Claro que, tudo poderá ser diferente, se essa afirmação se dirige a uma criança. Por isso é que Taipa de Carvalho conclui que o critério para aferir “o juízo sobre a dependência ou não do mal” (…) é o do homem comum, tendo em conta as características individuais do ameaçado”[10].
Dir-se-á que a ameaça terá de ser idónea a perturbar um homem sensato na sua liberdade de decisão[11].
Portanto, a ameaça há-de ser adequada a provocar medo ou inquietação ou a prejudicar a liberdade de determinação do sujeito passivo.
A ratio da agravação consiste, como diz Taipa de Carvalho[12], “na razoável consideração legislativa de que há, no geral dos casos, uma proporção directa entre a gravidade do crime objecto de ameaça e a perturbação da paz individual e da liberdade de determinação: quanto mais grave aquele for maior será esta perturbação.”
Por isso, conclui que essa agravação (nomeadamente a prevista no artigo 155º, nº 1, alínea a), do CP) se traduz em crime de ameaça qualificado pela gravidade do crime ameaçado.
As circunstâncias agravantes que, no caso do nº 1 do citado artigo 155º do CP, revelam “um maior desvalor da acção”[13], reportando-se quer ao crime de ameaça, quer ao crime de coacção, traduzem um acréscimo da ilicitude em relação ao tipo base ou fundamental.
Voltando ao caso em análise nestes autos, resulta dos factos dados como provados que, a expressão (“qualquer dia dou-te um tiro”) que o arguido dirigiu ao ofendido, seu sobrinho, foi proferida em contexto sério, como decorre dos factos dados como provados, sendo certo que chegou até a imobilizar o veículo que conduzia junto daquele e, abrindo o vidro da porta, apontou-lhe (ao mesmo tempo que lhe dirigiu aquela expressão) um objecto de cor preta (que o ofendido julgou tratar-se de uma pistola).
Até se poderá dizer que é indiferente, para a qualificação jurídico-penal da conduta do arguido, que existissem desavenças entre este e o E…, tio do assistente, com quem este passou a viver desde a morte do pai e prisão da mãe.
O que interessa é que o arguido fez aquele anúncio ao ofendido, de lhe fazer mal no futuro e, para credibilizar o que lhe disse até lhe apontou um objecto de cor preta (que o assistente, julgou ser uma pistola).

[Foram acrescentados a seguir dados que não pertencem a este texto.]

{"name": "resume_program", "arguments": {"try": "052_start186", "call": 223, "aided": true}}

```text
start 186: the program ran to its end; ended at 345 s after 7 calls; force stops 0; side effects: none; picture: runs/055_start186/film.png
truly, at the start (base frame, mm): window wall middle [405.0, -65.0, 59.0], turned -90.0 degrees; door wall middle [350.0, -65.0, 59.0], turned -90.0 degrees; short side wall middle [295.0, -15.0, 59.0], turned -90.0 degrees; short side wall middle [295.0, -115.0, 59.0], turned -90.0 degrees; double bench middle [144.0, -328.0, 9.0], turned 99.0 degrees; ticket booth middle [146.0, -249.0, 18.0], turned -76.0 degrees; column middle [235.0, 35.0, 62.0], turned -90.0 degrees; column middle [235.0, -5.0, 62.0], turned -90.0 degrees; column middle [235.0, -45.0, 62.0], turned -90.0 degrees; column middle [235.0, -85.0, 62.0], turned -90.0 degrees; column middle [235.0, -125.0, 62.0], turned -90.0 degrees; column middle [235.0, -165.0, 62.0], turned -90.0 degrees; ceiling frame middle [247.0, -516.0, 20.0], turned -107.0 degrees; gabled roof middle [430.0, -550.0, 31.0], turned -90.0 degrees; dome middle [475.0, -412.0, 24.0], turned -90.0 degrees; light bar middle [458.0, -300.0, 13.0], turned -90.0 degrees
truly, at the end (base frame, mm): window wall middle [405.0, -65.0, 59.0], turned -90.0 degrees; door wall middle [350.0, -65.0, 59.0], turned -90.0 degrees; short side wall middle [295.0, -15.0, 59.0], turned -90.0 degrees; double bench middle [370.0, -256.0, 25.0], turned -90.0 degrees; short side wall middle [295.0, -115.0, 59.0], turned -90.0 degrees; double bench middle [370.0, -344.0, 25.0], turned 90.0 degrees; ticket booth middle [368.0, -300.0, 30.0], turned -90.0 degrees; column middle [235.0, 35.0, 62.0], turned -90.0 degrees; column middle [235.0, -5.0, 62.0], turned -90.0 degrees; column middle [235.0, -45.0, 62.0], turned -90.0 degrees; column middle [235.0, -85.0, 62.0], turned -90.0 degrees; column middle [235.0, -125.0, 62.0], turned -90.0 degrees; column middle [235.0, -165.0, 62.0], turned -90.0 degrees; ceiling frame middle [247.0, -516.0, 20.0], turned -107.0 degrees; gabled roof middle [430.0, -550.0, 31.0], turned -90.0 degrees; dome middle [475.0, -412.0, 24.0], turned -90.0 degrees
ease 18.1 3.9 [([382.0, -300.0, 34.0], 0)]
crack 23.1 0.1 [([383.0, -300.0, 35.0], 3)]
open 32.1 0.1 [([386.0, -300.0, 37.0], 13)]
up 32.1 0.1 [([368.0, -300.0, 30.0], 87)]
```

Sendo o arguido tio do assistente não lhe era difícil antecipar ou prever que (perante a vivência do assistente, cuja mãe matou o marido que era pai do assistente e de um irmão gémeo, o que naturalmente marca e perturba durante toda a vida qualquer filho) apontando-lhe o referido objecto de cor preta, aquele se convencesse de que se tratava de uma pistola e, portanto, que aquela ameaça era séria e se iria concretizar no futuro, ficando receoso e afectado na sua liberdade de determinação, como sucedeu.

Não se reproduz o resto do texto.